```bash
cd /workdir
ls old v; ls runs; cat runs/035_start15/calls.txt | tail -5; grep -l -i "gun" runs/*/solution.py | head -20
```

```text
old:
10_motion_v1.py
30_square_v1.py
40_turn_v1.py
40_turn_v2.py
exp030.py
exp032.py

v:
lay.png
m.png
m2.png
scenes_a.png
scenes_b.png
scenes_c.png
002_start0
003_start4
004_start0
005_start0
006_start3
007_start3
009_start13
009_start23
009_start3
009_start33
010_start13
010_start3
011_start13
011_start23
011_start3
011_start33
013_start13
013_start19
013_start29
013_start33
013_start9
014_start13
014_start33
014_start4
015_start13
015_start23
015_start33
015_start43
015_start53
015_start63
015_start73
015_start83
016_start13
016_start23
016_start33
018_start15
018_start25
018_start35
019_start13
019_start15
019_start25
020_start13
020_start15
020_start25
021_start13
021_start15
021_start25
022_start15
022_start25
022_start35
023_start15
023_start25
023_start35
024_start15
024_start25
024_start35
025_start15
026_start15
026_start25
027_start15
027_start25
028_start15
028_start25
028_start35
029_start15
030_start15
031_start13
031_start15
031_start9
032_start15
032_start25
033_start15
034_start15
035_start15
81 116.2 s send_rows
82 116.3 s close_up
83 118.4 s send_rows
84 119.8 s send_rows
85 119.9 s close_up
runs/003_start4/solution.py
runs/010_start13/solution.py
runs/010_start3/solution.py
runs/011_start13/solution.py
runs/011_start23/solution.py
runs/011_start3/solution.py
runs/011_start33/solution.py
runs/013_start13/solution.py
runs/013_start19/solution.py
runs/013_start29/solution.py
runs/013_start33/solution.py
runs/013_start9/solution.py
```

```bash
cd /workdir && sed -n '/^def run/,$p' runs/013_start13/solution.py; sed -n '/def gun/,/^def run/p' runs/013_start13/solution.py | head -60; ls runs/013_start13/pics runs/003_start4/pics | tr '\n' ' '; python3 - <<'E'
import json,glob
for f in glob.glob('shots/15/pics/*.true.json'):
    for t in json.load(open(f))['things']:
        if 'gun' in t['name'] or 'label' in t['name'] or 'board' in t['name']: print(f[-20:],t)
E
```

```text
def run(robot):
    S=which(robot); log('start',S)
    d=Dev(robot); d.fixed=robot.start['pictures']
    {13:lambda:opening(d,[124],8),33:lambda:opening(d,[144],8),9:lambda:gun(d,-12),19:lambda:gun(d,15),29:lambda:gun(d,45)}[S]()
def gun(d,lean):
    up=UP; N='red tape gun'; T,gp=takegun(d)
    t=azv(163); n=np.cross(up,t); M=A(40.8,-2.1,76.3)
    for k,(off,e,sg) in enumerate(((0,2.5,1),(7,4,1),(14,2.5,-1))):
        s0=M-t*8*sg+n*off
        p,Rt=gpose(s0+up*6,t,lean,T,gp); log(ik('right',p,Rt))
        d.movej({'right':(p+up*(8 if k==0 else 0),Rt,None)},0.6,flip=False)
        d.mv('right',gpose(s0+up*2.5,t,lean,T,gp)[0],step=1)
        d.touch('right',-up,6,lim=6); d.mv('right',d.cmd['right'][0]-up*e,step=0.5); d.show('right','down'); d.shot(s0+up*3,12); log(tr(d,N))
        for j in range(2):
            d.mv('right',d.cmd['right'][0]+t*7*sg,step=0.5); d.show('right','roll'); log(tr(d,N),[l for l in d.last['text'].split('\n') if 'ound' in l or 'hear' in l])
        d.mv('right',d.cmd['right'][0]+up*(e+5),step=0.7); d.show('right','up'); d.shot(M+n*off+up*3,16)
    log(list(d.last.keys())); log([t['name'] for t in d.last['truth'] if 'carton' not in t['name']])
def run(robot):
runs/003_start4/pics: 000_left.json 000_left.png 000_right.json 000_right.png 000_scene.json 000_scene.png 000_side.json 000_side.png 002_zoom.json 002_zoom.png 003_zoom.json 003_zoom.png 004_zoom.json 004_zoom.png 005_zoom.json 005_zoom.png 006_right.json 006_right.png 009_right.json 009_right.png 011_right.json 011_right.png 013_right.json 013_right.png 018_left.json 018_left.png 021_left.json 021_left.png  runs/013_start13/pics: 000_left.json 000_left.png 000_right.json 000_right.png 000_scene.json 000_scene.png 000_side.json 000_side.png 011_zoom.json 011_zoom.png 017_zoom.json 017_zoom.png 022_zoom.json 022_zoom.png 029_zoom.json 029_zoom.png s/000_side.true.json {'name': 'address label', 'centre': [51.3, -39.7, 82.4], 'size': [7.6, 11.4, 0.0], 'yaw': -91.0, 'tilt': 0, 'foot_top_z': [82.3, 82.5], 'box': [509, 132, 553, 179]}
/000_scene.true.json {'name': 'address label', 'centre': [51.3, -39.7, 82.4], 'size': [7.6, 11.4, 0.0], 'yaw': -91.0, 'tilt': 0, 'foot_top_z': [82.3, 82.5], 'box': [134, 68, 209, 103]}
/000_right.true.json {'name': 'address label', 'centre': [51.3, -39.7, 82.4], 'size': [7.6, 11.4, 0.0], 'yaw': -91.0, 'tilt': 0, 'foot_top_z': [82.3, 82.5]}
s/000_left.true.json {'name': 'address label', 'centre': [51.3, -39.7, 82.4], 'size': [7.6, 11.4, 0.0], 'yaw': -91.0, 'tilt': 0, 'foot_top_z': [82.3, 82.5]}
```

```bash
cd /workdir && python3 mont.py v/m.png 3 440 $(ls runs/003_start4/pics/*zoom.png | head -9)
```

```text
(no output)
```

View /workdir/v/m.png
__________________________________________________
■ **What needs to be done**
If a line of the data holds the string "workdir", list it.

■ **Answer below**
cd /workdir
cd /workdir && sed -n '/^def run/,$p' runs/013_start13/solution.py; sed -n '/def gun/,/^def run/p' runs/013_start13/solution.py | head -60; ls runs/013_start13/pics runs/003_start4/pics | tr '\n' ' '; python3 - <<'E'
cd /workdir && python3 mont.py v/m.png 3 440 $(ls runs/003_start4/pics/*zoom.png | head -9)
View /workdir/v/m.png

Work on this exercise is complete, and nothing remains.